El Plan Estatal de Vivienda 2026-2030 movilizará un total de 378 millones de euros en Castilla y León durante los próximos cinco años. El presupuesto se gestionará bajo un modelo donde el Gobierno de España aporta el 60% y la comunidad autónoma el 40% restante. La ministra de Vivienda y Agenda Urbana, Isabel Rodríguez, ha destacado que este plan busca evitar la especulación con fondos públicos.
El nuevo marco normativo establece un reparto claro de los recursos para maximizar su impacto social en provincias como Zamora y el resto de la autonomía. Según la hoja de ruta del Ministerio de Vivienda y Agenda Urbana, la inversión se dividirá en tres pilares:
En primer lugar, más construcción (40% de los fondos). El objetivo es impulsar la edificación y la adquisición de nuevas viviendas, fomentando la industrialización del sector.

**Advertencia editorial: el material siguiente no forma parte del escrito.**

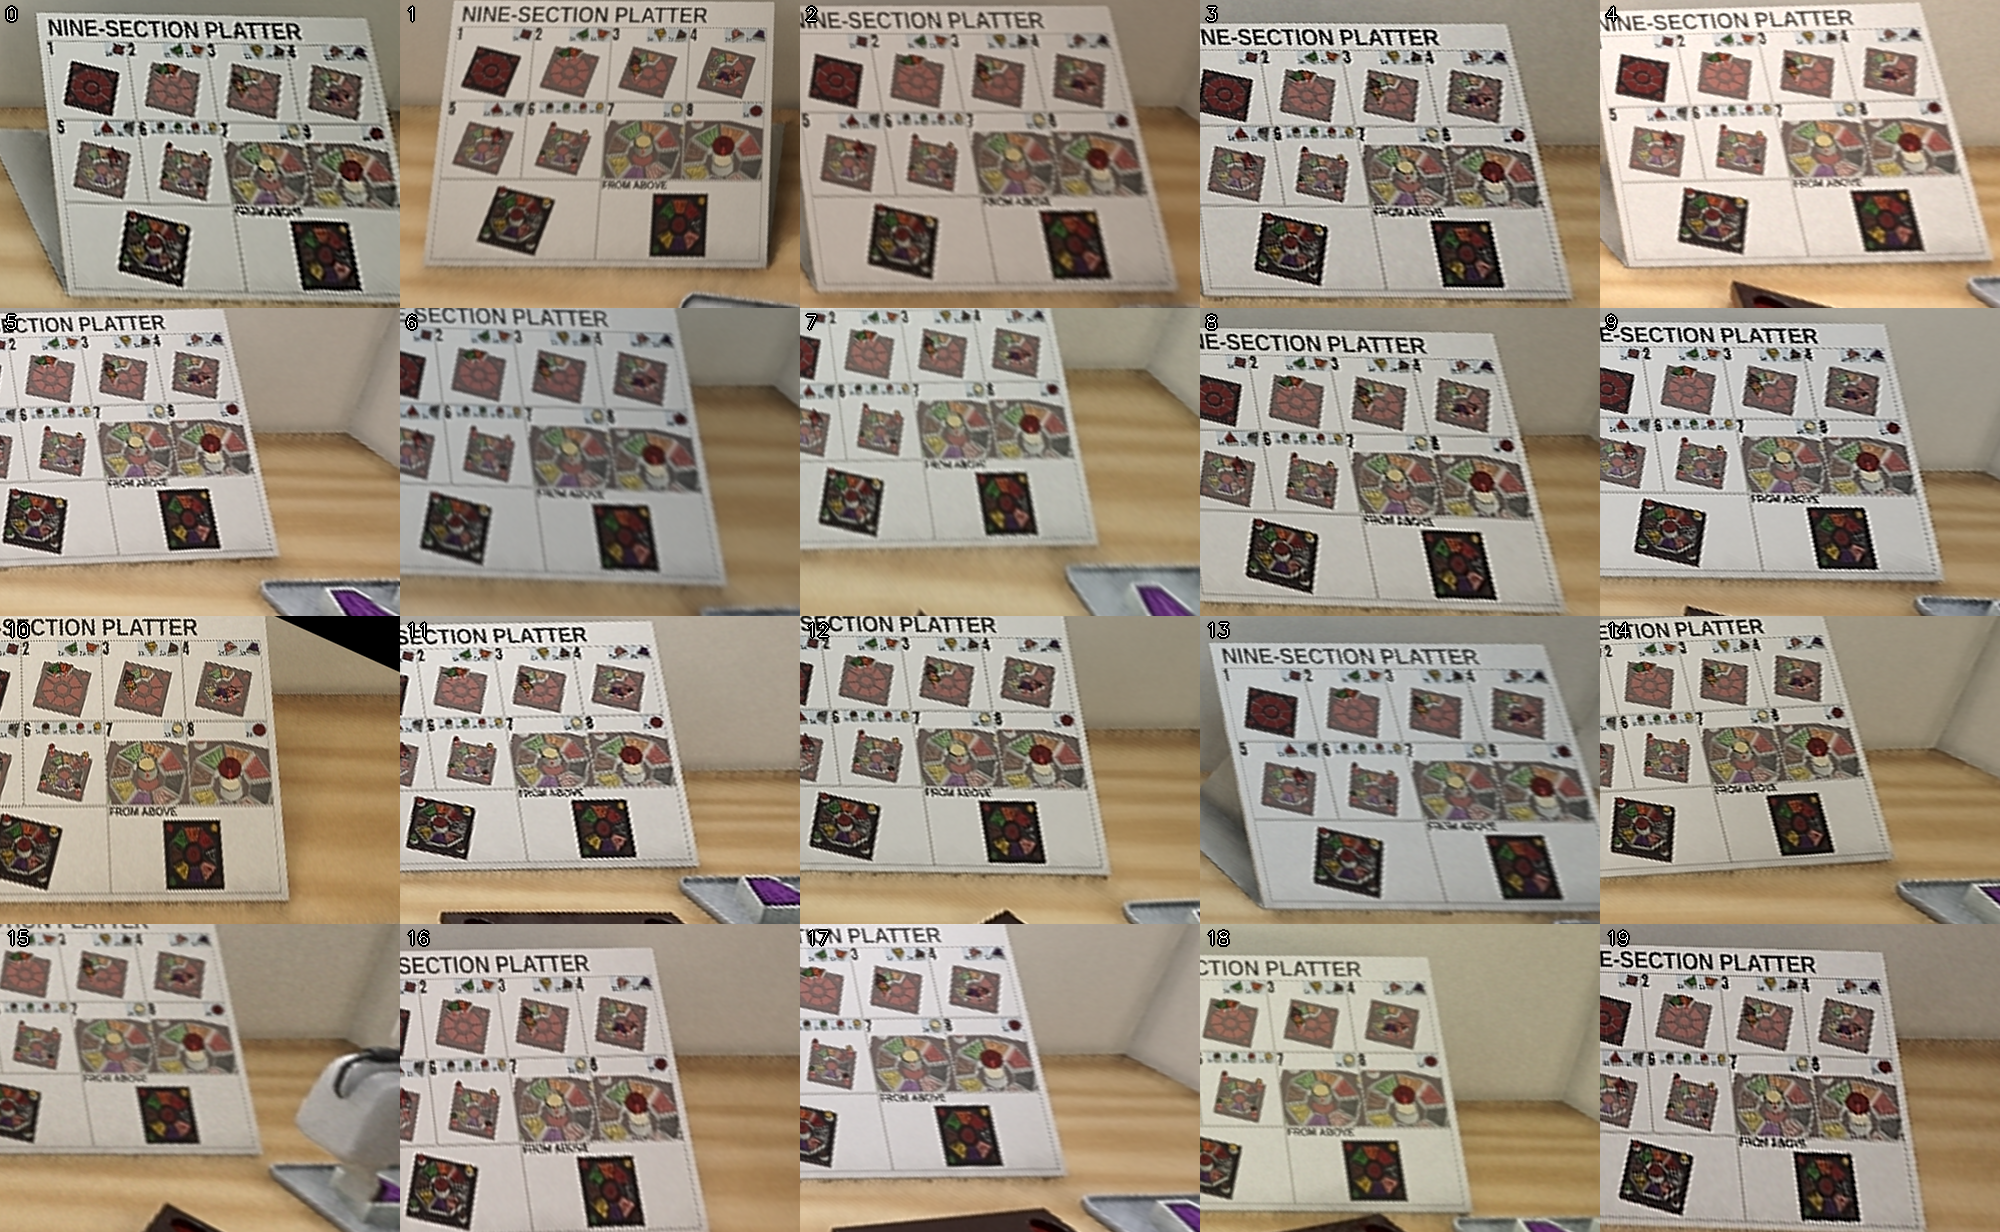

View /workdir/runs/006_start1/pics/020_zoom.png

En segundo lugar, más rehabilitación (30% de los fondos): Enfocado en mejorar la eficiencia y accesibilidad del parque actual, con ayudas específicas para cascos históricos y la movilización de vivienda vacía.
Por último, garantizar una mayor protección social (30% de los fondos): Ayudas directas para colectivos vulnerables, víctimas de violencia machista y para fomentar la emancipación de los jóvenes.
El fin de la especulación con dinero público
Una de las grandes novedades de este plan es el blindaje permanente de la protección pública. Esto significa que las viviendas construidas con estos fondos no podrán perder su calificación de «protegidas», garantizando su asequibilidad a largo plazo.
Además, se implementará una cláusula antifraude para asegurar la transparencia en las adjudicaciones y un sistema de datos públicos para que los ciudadanos tengan acceso a información veraz.
Desde el ejecutivo central aseguran que el documento final es fruto de un intenso diálogo con las comunidades autónomas y los agentes sociales. Y revelan que este proyecto incluye más de 365 aportaciones. Entre sus metas principales destacan el aumento del parque de vivienda pública y asequible o el adelanto de la edad de emancipación juvenil. Asimismo, busca reducir el esfuerzo económico de las familias para pagar su hogar, así como atender las necesidades específicas del mundo rural y revertir las zonas tensionadas.